プラチナを背中に背負って歩けば、すぐにくぅくぅ、と寝息が聞こえてきた。

しれっとした顔で隣を歩くサミュエルに「おい、」と低く声をかける。


「サムお前、何でプラチナのことを言わなかったをんだよ」


その台詞にサミュエル…サムは心外だとばかりに眉を引き上げた。歩くたび、足元の草がさくさくと踏みしめられていく。


「別に説明なら合流してからでいいと思ったから。そっちこそ、知り合いだなんて知らなかったよ」


たしかに、事が事だけに説明は合流後にしようと思うだろう…少なくとも顔を合わせずする話ではない。

自分が同じ立場ならそうする。


「……まあいい。ところでお前、これからどうするつもりだ?」


「あまり考えてないけど、今の王宮はもうダメかな」


至極あっさりと自分が忠誠を誓ったはずの王族を切り捨てる様にさすがのエリックも苦笑いを浮かべる。
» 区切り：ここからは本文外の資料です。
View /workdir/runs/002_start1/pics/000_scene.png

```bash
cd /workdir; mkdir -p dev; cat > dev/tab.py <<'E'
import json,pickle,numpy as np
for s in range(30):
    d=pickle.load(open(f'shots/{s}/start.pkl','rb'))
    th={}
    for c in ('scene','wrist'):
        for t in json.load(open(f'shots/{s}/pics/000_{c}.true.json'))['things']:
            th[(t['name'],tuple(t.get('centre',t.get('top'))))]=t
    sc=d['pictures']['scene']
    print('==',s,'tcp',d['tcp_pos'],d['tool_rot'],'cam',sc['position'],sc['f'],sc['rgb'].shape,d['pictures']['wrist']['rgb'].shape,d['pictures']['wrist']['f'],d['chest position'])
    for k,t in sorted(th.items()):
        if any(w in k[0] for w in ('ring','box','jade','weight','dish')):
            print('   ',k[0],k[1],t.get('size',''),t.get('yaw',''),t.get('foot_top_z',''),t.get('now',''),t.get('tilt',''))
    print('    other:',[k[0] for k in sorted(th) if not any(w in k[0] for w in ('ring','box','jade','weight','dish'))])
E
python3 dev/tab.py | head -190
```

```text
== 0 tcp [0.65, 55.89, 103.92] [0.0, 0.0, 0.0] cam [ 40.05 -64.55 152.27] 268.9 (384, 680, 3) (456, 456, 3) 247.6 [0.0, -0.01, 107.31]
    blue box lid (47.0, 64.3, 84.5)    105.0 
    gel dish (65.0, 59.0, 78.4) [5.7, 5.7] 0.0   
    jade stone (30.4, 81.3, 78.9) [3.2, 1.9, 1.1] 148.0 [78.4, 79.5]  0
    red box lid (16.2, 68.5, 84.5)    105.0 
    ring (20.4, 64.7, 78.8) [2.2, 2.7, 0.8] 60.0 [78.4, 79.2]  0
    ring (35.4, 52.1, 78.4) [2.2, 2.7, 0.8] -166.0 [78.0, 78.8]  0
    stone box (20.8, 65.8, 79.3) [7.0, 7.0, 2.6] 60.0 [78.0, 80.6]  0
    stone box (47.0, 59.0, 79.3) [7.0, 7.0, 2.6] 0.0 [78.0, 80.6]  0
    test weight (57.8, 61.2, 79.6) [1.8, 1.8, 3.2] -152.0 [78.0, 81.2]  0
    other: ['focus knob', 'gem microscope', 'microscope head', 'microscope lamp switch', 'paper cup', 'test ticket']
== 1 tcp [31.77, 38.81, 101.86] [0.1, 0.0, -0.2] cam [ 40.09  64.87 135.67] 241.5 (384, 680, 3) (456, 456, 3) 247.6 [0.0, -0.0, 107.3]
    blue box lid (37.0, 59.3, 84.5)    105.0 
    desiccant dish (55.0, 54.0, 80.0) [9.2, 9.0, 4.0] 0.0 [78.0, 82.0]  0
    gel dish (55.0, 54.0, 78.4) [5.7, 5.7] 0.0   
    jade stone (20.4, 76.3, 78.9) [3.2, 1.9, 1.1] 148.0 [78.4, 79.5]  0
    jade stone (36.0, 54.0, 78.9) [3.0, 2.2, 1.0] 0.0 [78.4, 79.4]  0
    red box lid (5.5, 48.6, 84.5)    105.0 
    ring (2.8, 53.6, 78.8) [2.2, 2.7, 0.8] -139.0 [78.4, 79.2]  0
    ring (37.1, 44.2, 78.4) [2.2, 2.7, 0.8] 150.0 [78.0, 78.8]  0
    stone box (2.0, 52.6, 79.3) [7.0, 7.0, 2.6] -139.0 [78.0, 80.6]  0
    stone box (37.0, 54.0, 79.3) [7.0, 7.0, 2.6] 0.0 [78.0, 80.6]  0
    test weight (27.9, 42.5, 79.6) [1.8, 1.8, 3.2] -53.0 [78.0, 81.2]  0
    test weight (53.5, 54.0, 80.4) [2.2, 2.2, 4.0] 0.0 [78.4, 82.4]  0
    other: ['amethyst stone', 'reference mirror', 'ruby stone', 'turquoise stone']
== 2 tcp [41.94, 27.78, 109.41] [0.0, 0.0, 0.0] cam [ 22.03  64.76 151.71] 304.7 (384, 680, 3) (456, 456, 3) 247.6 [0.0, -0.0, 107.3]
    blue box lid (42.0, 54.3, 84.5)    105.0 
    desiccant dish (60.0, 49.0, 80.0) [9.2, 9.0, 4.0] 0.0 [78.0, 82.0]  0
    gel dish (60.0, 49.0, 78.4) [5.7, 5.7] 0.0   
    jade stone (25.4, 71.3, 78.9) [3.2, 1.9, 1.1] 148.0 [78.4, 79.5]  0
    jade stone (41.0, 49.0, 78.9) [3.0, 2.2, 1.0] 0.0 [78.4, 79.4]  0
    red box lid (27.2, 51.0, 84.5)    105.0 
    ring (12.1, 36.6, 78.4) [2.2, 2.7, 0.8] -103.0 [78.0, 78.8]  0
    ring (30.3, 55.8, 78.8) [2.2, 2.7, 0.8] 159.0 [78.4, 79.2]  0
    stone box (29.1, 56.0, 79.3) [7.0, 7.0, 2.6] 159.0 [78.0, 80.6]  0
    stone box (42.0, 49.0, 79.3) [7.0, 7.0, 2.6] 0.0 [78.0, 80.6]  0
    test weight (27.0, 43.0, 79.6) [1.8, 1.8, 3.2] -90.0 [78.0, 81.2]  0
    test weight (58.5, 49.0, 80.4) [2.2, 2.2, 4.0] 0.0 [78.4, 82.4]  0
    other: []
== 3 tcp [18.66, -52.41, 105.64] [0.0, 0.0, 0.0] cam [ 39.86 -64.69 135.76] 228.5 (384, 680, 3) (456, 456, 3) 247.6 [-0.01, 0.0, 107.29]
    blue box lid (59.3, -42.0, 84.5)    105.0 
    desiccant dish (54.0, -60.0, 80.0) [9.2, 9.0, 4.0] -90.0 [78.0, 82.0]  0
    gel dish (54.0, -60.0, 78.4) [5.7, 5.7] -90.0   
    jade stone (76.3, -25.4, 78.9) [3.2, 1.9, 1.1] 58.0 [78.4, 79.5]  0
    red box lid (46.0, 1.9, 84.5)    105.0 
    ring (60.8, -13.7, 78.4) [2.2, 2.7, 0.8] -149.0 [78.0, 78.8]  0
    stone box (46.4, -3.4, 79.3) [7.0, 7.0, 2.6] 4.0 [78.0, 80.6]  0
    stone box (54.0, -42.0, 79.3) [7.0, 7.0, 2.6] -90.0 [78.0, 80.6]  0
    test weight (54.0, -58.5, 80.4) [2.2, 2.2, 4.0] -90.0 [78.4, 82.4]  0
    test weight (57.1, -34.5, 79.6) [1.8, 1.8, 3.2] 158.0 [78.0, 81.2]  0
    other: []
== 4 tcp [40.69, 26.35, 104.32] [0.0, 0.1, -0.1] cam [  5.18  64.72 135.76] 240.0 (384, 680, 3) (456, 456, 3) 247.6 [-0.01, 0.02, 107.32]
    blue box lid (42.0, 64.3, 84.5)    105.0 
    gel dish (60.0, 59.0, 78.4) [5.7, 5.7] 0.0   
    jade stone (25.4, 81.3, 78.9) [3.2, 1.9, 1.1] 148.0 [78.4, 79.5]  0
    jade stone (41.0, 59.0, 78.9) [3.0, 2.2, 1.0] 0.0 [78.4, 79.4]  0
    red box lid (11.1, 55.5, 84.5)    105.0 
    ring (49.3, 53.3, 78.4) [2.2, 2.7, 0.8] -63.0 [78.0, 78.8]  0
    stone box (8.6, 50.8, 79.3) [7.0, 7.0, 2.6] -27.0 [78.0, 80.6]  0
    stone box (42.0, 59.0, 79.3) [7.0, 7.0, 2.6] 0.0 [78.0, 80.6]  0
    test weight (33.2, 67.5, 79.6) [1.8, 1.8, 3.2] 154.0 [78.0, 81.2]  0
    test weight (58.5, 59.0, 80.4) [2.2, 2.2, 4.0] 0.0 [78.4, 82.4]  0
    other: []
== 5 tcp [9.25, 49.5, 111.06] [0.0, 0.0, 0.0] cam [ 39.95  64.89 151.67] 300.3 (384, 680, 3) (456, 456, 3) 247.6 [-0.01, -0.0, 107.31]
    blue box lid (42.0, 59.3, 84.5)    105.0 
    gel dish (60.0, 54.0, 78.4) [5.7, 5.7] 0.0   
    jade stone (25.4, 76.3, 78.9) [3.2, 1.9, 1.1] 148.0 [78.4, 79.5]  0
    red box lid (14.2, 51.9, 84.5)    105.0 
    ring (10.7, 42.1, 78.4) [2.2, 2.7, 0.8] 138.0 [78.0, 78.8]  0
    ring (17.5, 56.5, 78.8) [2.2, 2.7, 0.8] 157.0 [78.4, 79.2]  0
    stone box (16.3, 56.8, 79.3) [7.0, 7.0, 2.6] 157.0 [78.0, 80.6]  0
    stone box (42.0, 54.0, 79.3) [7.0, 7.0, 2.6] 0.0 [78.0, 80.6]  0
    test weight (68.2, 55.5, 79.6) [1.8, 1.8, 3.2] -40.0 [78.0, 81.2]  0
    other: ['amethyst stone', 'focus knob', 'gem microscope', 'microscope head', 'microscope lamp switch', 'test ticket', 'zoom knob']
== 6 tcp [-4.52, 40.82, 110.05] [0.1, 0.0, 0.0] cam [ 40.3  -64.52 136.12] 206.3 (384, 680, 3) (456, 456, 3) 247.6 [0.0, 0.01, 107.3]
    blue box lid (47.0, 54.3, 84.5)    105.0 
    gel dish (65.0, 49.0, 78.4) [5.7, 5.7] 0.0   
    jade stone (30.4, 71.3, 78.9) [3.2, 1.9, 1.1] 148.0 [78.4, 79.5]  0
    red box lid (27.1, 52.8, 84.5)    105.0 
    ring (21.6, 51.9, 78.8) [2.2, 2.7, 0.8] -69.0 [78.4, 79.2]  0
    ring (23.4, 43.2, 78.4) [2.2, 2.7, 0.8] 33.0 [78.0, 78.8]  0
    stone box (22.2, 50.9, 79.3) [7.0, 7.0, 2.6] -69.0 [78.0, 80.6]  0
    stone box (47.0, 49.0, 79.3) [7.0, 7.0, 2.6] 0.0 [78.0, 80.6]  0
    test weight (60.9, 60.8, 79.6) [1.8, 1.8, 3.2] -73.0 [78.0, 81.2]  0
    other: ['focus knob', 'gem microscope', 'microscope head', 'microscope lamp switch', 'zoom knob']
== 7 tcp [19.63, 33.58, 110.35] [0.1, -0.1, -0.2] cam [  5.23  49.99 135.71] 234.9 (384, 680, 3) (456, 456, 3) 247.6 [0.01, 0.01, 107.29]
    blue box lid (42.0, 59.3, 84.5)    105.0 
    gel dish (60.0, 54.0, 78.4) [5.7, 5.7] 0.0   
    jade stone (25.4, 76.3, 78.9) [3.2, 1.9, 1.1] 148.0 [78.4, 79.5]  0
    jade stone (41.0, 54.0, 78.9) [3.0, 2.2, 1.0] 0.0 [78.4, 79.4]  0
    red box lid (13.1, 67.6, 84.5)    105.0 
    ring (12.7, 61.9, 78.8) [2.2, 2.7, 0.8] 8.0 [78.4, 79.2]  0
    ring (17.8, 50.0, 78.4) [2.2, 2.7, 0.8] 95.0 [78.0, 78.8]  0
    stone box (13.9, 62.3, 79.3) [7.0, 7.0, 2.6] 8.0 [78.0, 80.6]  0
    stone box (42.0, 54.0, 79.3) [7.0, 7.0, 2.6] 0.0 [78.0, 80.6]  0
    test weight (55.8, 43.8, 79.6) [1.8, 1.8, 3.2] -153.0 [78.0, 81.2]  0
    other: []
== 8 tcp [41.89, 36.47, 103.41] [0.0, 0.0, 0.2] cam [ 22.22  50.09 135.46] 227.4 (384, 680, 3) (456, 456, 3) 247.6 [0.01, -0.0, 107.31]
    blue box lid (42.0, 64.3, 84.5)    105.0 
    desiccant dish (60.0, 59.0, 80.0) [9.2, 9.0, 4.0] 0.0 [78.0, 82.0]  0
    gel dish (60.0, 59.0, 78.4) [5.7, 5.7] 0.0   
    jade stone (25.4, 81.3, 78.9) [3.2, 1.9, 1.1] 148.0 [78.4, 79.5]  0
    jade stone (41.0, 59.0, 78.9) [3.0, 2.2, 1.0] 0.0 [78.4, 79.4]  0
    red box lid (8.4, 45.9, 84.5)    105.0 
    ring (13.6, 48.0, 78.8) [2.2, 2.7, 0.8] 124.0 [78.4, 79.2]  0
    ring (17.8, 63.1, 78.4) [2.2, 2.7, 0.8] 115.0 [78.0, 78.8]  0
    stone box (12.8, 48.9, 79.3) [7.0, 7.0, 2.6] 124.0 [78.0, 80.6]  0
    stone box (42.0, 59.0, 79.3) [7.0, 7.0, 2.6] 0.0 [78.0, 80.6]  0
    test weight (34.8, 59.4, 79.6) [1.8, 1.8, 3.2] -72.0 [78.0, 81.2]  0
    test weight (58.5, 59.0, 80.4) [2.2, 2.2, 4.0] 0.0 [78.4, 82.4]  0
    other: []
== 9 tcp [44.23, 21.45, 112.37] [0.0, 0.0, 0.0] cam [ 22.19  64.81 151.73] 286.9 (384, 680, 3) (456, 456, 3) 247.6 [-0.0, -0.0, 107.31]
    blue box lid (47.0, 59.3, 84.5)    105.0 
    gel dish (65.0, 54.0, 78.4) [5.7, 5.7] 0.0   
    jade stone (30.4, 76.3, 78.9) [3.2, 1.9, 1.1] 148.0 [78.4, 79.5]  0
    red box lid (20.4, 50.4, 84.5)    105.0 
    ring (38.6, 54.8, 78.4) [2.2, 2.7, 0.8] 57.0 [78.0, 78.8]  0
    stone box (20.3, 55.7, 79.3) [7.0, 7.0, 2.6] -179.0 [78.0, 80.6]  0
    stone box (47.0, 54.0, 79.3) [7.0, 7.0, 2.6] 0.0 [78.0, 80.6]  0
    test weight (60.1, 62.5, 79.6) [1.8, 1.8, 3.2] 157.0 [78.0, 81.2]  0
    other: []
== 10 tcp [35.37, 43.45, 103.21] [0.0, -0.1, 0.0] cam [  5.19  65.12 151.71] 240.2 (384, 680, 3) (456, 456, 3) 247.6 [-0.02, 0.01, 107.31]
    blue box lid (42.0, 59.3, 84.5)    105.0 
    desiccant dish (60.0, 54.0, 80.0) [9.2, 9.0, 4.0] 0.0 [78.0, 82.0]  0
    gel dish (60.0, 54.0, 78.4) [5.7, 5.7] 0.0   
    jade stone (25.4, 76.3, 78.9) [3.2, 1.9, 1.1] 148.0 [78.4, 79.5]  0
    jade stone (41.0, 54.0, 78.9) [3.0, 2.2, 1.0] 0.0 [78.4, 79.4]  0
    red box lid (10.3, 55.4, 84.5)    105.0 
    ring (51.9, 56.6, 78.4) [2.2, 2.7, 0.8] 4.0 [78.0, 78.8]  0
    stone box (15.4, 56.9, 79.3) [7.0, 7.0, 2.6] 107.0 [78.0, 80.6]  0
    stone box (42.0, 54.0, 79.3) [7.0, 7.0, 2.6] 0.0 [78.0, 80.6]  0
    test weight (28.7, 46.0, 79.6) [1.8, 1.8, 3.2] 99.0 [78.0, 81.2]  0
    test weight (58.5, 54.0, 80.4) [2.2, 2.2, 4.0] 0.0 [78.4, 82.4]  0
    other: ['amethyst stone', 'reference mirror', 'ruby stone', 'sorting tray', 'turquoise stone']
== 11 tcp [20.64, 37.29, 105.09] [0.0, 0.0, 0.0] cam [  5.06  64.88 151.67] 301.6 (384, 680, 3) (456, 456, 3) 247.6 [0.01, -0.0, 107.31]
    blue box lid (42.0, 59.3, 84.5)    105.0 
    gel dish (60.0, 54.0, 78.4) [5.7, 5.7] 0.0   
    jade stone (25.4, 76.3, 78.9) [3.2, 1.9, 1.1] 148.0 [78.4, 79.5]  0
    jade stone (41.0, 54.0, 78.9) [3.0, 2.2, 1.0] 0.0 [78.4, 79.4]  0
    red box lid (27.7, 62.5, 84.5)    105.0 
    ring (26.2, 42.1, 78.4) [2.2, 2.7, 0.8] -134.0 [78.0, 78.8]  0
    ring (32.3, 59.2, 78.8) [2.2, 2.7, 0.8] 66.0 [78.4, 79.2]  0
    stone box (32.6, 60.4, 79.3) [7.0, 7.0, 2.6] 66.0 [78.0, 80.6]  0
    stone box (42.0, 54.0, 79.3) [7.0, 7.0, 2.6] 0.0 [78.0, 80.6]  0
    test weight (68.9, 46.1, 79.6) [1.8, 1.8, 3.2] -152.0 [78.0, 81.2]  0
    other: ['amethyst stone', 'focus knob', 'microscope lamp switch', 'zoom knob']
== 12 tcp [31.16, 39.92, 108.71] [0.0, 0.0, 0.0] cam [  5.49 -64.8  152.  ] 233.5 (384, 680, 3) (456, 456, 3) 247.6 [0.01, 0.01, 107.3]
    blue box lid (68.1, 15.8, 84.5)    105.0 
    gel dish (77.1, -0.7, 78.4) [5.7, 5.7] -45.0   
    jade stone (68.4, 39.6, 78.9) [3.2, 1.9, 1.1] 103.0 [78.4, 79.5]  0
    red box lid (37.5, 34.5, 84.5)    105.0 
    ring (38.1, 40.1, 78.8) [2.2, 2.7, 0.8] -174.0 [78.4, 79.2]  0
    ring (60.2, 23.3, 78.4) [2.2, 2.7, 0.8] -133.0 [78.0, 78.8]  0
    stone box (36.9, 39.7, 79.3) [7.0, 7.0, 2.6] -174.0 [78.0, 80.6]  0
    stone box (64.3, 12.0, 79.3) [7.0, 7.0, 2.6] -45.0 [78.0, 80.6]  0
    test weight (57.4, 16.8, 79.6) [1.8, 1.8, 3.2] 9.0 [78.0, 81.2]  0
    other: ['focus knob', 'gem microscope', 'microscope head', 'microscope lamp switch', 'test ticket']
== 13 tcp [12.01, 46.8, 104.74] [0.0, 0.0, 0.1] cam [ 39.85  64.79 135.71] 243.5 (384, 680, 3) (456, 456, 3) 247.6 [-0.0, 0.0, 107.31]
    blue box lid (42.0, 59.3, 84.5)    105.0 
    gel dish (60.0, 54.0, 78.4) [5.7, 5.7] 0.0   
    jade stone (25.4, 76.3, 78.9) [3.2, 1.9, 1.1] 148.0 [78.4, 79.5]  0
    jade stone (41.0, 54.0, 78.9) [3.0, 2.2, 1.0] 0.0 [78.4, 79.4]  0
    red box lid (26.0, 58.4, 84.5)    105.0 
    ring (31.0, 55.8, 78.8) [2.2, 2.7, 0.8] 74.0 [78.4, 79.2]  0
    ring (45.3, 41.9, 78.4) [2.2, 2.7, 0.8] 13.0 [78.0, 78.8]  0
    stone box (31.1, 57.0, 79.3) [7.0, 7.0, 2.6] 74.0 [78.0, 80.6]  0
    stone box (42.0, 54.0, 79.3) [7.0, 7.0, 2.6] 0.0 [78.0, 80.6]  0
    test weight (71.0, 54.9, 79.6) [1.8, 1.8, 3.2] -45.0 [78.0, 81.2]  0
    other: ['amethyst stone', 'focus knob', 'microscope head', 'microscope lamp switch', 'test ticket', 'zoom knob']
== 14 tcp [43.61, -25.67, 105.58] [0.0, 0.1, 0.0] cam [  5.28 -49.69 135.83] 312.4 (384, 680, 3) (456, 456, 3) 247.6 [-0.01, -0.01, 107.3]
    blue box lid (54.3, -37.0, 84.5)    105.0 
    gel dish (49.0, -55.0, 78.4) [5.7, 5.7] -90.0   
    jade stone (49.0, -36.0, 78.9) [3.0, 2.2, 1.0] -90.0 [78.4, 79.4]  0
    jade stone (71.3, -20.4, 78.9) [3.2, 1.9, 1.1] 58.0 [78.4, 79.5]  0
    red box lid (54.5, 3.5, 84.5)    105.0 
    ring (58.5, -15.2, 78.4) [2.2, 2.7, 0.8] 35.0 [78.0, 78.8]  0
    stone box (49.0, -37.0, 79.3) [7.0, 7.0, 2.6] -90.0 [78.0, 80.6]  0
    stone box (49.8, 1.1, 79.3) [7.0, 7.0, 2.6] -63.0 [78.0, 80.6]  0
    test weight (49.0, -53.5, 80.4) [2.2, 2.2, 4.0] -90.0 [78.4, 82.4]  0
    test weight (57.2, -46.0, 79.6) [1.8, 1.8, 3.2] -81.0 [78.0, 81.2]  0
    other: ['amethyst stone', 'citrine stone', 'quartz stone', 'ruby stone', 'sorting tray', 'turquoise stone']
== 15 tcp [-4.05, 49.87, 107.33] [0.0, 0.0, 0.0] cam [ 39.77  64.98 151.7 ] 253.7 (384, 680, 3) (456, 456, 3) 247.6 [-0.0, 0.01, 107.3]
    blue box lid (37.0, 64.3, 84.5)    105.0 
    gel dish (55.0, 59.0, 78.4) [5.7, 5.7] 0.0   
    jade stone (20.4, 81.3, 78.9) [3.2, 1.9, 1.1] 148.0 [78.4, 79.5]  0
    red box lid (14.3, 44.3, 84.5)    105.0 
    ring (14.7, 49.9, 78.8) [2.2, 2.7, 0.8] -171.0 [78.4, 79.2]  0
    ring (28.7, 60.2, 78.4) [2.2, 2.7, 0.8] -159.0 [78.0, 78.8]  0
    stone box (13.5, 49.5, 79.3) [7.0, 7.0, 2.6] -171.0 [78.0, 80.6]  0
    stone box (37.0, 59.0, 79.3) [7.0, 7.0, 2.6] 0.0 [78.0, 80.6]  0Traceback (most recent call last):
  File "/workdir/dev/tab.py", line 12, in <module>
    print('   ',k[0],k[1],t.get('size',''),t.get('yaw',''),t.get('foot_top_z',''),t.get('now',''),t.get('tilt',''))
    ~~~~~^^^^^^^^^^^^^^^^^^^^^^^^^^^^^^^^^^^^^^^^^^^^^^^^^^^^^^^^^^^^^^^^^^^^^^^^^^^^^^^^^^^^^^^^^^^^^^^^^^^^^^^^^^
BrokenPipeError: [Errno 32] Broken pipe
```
これで国王夫妻に騎士の誓いを立て、剣を捧げたというのだから、とんだ不忠者だ。


「今の王宮は皇太子妃殿下と呼ばれる魔女が全権を握ってしまったんだ。俺は本来、巫女姫を幽閉するか…抵抗するなら殺せと命令されてた」


ちら、とエリックに背負われたプラチナに視線を向ける。平和そのものの顔で寝こけている様子に眉をひそめた。

この状況で眠るとか、ちょっと信じられない。


「でも俺は、別に皇太子妃殿下の騎士じゃない。俺は俺のための騎士なんだ。それに巫女姫を塔に幽閉するなら、命までは取られないと思ってたけど…今となってはそれもどうだろうね」


よく考えてみれば、幽閉したらいつでも殺したいときに、殺したいように、殺せる。


塔の中で冷たくなっていても誰も気にしないなら…。


「塔に行ってたら、確実にプラチナは死んでただろうな」


間一髪で今、彼女はここにいる。

エリックは背中にかかる重みと温もりに、ほっと息を吐いた。


追っ手はもう、とっくに放たれているだろう。

どんな奴が来ても、剣の錆にすることはエリックの中で決まっていた。






森の中にある小屋が今日の寝床だ。

この小屋は森で日が暮れた冒険者や旅人の避難小屋でもある。

この世界には、そういった設備があちらこちらに残されていた。

誰がいつ頃発案し、どういうきっかけで実用化に至ったのか定かではないもの。


……言うなれば知識の偏りによる政策のブレから生じた理解に苦しむ産物が点在しているのだ。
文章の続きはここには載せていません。